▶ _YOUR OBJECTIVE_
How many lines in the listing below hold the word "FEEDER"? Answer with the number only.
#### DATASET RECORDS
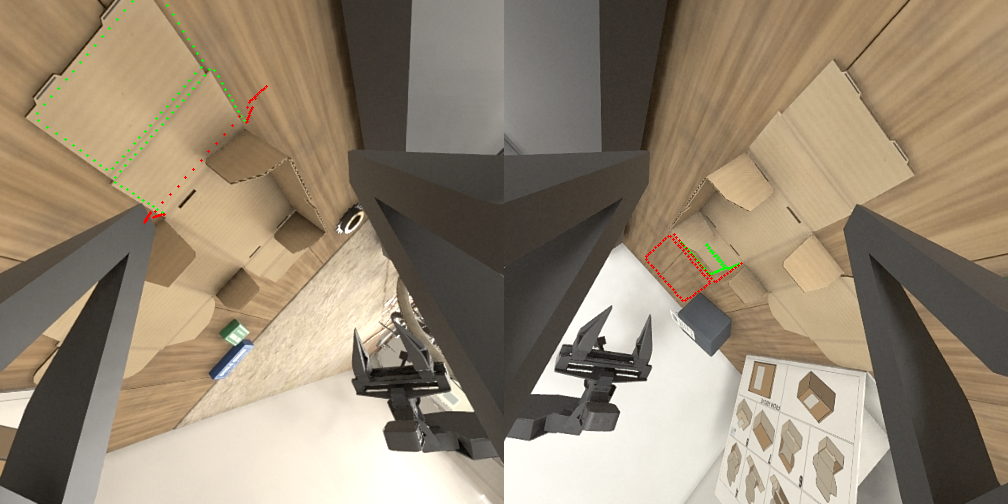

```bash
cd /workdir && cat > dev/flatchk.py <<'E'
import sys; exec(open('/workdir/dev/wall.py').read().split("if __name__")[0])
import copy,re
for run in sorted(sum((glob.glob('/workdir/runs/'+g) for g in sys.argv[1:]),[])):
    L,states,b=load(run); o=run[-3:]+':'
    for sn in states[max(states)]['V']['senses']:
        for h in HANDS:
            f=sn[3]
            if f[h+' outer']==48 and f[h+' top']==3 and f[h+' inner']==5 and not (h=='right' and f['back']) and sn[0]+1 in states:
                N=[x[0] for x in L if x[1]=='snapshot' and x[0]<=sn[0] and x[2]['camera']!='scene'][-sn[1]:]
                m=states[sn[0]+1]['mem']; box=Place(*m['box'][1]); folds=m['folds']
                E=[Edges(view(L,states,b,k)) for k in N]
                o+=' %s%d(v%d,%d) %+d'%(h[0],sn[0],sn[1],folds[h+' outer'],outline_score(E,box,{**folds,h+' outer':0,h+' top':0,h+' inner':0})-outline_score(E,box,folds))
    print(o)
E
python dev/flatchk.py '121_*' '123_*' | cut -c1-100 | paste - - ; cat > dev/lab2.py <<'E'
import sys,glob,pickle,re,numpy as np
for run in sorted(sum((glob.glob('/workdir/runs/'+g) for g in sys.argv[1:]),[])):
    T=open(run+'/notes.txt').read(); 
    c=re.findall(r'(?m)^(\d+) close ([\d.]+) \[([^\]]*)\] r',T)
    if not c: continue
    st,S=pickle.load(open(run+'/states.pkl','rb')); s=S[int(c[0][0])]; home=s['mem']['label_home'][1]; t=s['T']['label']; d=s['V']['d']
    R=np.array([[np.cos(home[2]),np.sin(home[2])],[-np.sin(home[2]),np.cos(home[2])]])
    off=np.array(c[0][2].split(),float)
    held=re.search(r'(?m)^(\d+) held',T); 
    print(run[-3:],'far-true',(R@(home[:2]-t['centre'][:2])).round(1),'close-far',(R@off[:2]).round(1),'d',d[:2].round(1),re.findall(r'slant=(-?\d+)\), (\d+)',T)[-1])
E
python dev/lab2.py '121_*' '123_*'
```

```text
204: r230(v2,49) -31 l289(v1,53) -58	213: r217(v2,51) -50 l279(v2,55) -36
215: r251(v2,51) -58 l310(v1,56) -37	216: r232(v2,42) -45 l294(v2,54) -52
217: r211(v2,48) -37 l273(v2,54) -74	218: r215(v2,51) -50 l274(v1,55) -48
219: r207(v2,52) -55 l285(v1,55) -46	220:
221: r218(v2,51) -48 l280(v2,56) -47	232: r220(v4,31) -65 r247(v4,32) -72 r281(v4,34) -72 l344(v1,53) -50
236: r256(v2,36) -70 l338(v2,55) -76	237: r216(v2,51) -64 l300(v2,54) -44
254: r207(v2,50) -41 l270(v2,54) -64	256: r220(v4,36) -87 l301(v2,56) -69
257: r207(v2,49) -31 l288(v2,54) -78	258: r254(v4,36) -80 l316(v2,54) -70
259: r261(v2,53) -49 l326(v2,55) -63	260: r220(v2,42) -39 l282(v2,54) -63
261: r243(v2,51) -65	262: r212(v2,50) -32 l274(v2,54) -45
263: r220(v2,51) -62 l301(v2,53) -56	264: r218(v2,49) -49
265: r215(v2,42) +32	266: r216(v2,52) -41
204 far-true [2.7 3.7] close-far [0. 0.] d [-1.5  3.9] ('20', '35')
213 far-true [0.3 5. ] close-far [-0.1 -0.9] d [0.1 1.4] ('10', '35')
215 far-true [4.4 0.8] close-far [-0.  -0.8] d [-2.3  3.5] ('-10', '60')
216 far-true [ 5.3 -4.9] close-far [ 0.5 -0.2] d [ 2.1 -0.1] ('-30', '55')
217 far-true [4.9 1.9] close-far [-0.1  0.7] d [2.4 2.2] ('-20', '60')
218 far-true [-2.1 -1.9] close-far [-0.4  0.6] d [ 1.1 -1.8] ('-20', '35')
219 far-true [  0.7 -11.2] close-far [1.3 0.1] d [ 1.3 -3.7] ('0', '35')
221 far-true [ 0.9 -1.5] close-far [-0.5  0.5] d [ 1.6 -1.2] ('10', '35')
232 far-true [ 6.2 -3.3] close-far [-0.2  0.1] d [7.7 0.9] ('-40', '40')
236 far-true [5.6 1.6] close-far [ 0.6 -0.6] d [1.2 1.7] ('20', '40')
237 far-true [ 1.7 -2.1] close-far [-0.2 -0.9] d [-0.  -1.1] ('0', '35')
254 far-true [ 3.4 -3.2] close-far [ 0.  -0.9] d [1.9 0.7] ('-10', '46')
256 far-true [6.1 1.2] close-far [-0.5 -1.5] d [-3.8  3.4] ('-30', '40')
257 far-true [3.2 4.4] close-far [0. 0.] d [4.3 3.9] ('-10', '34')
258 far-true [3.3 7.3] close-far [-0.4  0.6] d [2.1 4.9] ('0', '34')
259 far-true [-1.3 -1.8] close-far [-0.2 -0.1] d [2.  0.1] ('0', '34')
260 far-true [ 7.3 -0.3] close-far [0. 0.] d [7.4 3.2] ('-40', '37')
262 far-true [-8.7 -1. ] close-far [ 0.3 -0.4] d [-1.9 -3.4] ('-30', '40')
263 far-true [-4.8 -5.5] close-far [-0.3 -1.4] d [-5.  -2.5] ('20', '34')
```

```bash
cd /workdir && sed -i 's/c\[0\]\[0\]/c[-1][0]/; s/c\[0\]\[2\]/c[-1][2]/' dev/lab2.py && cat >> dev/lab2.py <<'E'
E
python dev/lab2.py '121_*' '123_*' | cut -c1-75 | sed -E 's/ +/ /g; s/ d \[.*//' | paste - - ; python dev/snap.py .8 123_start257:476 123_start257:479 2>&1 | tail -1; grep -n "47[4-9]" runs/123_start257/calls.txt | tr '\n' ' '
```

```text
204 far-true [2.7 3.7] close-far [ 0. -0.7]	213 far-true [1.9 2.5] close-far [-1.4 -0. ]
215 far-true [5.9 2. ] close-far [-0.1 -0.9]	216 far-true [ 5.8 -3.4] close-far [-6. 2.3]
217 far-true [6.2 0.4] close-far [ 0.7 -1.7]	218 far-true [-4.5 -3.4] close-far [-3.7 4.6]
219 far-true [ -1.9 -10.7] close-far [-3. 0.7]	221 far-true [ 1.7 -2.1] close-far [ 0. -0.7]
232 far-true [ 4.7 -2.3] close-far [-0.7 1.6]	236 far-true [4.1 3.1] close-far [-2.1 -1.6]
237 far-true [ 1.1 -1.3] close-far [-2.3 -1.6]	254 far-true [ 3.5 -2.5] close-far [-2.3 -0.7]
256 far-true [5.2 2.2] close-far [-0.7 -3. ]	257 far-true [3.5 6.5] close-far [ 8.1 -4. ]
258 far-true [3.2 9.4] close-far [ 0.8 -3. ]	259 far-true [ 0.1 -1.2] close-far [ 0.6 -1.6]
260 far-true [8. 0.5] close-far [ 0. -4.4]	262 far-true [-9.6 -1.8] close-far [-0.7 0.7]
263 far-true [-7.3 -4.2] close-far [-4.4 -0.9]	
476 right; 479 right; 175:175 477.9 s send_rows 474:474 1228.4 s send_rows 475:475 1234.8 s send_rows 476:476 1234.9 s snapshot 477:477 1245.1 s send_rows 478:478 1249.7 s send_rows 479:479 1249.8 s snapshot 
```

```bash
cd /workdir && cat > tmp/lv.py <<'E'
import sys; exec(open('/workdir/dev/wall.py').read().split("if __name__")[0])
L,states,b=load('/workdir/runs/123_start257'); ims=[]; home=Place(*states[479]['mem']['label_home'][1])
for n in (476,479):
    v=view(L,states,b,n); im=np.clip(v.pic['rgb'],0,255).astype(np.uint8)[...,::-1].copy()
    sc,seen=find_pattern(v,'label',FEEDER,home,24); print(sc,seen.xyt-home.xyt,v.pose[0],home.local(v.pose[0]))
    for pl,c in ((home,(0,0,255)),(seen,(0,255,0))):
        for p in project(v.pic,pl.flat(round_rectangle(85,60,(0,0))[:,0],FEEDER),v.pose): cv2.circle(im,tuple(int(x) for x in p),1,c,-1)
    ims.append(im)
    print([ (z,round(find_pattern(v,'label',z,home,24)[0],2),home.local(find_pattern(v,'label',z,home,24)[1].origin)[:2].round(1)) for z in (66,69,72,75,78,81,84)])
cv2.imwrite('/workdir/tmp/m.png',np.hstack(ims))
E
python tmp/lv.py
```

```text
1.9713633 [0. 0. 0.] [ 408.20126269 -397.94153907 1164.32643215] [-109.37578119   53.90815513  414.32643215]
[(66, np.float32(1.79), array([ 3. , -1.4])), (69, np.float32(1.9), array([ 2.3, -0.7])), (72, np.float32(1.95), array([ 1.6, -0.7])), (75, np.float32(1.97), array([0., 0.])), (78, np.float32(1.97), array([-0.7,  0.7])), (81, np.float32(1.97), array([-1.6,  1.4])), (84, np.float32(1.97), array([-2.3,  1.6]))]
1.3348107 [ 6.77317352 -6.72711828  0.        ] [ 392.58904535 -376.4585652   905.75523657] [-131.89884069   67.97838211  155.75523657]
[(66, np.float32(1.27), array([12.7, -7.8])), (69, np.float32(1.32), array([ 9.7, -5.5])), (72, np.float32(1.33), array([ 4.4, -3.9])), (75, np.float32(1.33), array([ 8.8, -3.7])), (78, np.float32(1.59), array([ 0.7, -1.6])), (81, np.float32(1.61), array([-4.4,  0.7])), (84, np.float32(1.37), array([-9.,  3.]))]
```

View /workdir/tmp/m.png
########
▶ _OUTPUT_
2